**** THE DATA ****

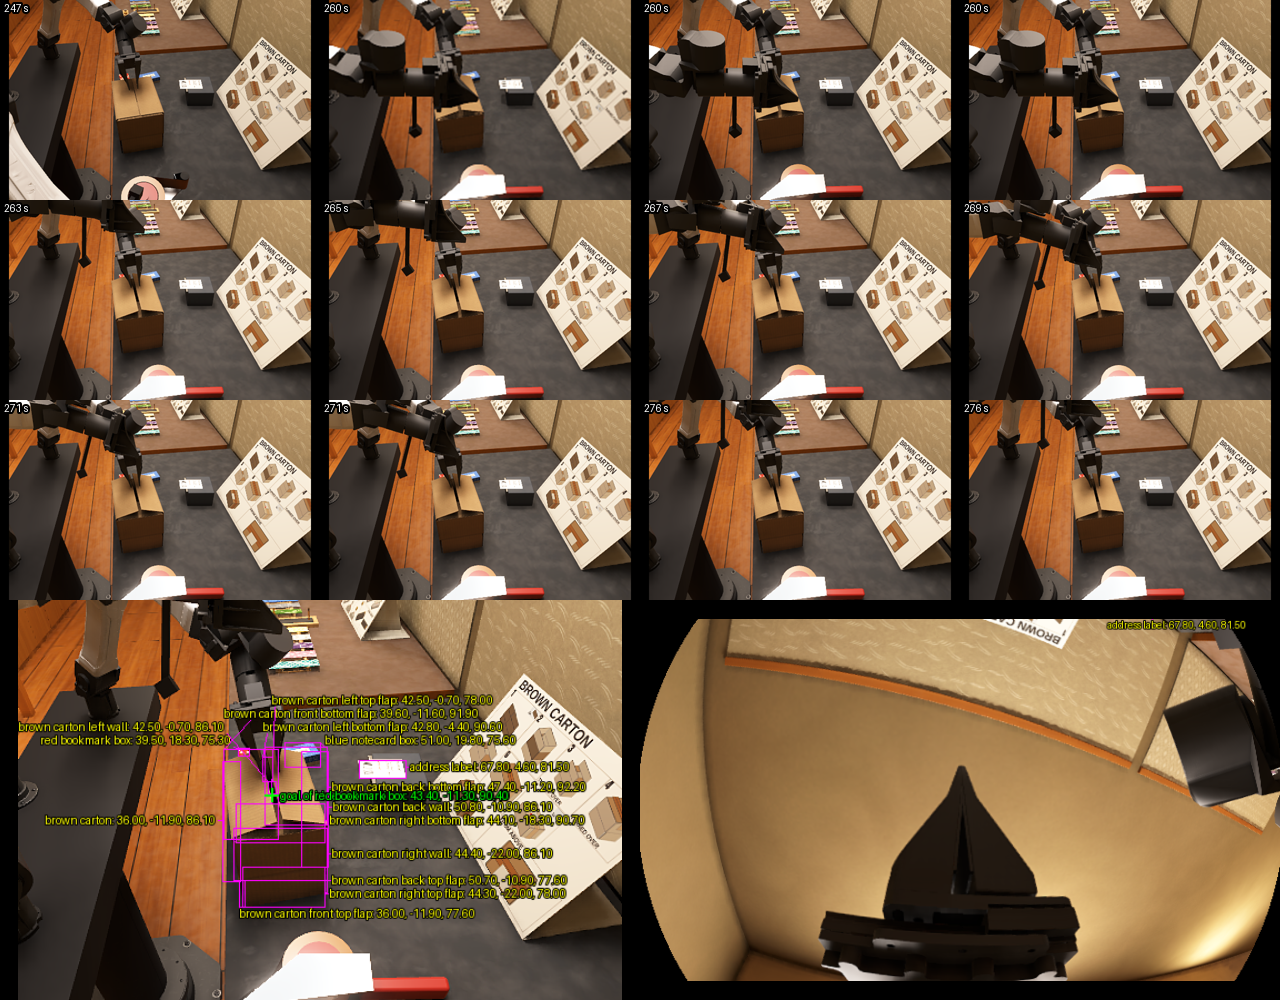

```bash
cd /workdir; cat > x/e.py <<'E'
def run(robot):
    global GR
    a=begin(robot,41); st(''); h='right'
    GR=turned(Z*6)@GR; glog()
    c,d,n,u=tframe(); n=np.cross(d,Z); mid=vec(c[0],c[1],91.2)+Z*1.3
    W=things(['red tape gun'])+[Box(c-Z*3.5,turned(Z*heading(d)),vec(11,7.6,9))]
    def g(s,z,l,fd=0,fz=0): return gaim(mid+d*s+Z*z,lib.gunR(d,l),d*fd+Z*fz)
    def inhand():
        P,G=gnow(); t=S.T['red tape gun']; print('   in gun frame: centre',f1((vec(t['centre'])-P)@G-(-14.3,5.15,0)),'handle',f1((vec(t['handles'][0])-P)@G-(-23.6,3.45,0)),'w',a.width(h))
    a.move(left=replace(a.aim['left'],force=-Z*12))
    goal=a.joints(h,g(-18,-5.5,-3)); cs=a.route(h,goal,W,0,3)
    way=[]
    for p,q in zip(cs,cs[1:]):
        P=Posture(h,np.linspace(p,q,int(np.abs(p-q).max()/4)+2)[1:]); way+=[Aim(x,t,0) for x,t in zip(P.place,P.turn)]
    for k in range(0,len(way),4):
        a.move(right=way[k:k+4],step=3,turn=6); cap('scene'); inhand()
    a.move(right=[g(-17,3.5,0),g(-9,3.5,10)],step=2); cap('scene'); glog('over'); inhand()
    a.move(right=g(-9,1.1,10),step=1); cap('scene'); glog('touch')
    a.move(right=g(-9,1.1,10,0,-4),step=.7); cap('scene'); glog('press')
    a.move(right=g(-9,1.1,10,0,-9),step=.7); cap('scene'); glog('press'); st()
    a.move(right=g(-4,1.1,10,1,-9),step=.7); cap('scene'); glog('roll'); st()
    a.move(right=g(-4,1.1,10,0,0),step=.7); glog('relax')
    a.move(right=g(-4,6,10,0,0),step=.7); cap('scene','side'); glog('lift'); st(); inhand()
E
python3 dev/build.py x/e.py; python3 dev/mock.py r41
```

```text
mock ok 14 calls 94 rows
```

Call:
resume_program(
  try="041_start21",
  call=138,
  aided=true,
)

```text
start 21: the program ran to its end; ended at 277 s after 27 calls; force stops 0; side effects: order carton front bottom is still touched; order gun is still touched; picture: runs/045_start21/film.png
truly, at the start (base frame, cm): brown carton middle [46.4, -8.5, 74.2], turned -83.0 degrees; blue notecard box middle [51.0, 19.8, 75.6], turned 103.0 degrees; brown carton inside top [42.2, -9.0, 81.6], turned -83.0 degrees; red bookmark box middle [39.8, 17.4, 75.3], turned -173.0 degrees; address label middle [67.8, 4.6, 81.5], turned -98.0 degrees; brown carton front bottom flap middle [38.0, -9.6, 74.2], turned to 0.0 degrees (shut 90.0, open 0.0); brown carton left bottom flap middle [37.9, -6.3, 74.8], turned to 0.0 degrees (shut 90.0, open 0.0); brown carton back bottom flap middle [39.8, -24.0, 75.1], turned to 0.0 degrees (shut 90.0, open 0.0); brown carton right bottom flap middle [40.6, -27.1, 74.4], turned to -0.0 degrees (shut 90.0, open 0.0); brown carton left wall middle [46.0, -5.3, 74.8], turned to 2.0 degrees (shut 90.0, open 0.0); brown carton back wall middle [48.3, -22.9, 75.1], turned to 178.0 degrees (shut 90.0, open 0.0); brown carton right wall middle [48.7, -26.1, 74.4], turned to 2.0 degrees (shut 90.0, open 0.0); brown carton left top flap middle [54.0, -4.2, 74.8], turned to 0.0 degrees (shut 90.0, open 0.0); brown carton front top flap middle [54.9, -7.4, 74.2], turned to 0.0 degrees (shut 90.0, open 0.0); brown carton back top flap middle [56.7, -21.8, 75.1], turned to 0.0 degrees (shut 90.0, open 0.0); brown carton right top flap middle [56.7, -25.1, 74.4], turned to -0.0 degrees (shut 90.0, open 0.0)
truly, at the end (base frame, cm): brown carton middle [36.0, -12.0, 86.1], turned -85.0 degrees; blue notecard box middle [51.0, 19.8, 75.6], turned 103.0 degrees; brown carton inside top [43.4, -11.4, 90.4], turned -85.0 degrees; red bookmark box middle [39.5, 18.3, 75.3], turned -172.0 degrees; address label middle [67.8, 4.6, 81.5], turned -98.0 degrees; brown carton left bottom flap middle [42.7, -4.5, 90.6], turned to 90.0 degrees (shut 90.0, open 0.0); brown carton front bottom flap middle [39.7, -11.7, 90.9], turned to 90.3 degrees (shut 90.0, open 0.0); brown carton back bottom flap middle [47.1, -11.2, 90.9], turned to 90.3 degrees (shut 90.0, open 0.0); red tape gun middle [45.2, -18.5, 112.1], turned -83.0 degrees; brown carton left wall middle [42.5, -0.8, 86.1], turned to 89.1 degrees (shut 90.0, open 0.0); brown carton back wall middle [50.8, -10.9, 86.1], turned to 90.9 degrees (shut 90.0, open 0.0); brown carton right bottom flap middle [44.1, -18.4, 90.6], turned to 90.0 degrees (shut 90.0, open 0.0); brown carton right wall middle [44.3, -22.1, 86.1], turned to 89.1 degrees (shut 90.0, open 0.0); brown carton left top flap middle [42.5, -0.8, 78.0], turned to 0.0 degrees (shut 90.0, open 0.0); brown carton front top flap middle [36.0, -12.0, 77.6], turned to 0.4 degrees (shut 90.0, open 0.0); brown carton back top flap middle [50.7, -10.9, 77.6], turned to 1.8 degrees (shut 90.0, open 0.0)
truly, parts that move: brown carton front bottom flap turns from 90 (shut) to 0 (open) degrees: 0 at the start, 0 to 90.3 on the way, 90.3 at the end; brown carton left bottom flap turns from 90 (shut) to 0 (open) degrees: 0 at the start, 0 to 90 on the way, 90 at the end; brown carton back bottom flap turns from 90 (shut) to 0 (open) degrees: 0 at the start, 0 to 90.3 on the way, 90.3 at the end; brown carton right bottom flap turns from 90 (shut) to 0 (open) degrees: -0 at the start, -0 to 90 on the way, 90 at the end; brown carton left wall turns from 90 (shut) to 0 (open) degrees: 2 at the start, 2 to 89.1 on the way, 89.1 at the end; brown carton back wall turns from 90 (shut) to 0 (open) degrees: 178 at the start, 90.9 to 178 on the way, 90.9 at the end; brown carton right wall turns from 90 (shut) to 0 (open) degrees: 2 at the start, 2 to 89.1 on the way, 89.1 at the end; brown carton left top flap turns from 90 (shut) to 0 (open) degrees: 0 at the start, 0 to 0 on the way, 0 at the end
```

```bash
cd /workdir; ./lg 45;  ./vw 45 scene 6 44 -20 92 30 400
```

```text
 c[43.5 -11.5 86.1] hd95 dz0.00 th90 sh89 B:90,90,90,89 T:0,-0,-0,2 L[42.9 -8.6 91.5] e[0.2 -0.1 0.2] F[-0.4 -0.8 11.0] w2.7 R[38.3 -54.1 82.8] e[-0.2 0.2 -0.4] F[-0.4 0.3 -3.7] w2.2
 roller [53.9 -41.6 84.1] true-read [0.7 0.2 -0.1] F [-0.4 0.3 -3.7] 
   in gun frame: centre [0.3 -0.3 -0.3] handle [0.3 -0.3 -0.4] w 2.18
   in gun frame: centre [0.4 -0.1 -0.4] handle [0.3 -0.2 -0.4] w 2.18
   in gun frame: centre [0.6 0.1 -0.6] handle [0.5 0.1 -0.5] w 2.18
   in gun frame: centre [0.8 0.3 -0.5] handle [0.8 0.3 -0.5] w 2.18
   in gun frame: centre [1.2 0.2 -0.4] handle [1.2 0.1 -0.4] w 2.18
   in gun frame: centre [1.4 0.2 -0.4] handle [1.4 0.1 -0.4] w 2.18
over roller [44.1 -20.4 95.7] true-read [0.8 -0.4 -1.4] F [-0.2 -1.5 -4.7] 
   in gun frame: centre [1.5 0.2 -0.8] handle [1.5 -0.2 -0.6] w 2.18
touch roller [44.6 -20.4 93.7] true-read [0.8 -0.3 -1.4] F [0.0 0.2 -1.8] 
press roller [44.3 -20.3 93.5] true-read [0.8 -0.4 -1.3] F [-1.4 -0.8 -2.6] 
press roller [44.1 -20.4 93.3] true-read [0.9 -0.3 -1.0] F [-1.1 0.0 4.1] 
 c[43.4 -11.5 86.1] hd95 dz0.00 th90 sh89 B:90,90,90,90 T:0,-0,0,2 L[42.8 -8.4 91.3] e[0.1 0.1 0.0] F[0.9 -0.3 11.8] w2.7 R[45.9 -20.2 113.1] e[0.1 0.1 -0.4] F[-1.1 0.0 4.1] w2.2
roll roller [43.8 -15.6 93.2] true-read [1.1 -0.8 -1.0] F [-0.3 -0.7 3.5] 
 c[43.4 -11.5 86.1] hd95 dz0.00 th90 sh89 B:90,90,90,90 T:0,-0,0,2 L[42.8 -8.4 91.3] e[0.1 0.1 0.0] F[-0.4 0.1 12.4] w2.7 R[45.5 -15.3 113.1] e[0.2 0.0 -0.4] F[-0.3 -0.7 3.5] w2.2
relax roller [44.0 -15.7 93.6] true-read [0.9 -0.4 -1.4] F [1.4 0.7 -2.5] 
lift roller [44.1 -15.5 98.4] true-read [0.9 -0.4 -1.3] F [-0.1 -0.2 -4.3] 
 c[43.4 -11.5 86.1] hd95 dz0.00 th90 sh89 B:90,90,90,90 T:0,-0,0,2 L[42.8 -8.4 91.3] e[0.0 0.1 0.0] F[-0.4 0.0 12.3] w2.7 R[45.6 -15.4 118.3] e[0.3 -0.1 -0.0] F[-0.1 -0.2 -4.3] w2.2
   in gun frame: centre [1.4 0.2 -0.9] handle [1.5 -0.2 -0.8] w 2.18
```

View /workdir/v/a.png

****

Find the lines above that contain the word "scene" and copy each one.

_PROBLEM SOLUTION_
        a.move(right=way[k:k+4],step=3,turn=6); cap('scene'); inhand()
    a.move(right=[g(-17,3.5,0),g(-9,3.5,10)],step=2); cap('scene'); glog('over'); inhand()
    a.move(right=g(-9,1.1,10),step=1); cap('scene'); glog('touch')
    a.move(right=g(-9,1.1,10,0,-4),step=.7); cap('scene'); glog('press')
    a.move(right=g(-9,1.1,10,0,-9),step=.7); cap('scene'); glog('press'); st()
    a.move(right=g(-4,1.1,10,1,-9),step=.7); cap('scene'); glog('roll'); st()
    a.move(right=g(-4,6,10,0,0),step=.7); cap('scene','side'); glog('lift'); st(); inhand()
cd /workdir; ./lg 45;  ./vw 45 scene 6 44 -20 92 30 400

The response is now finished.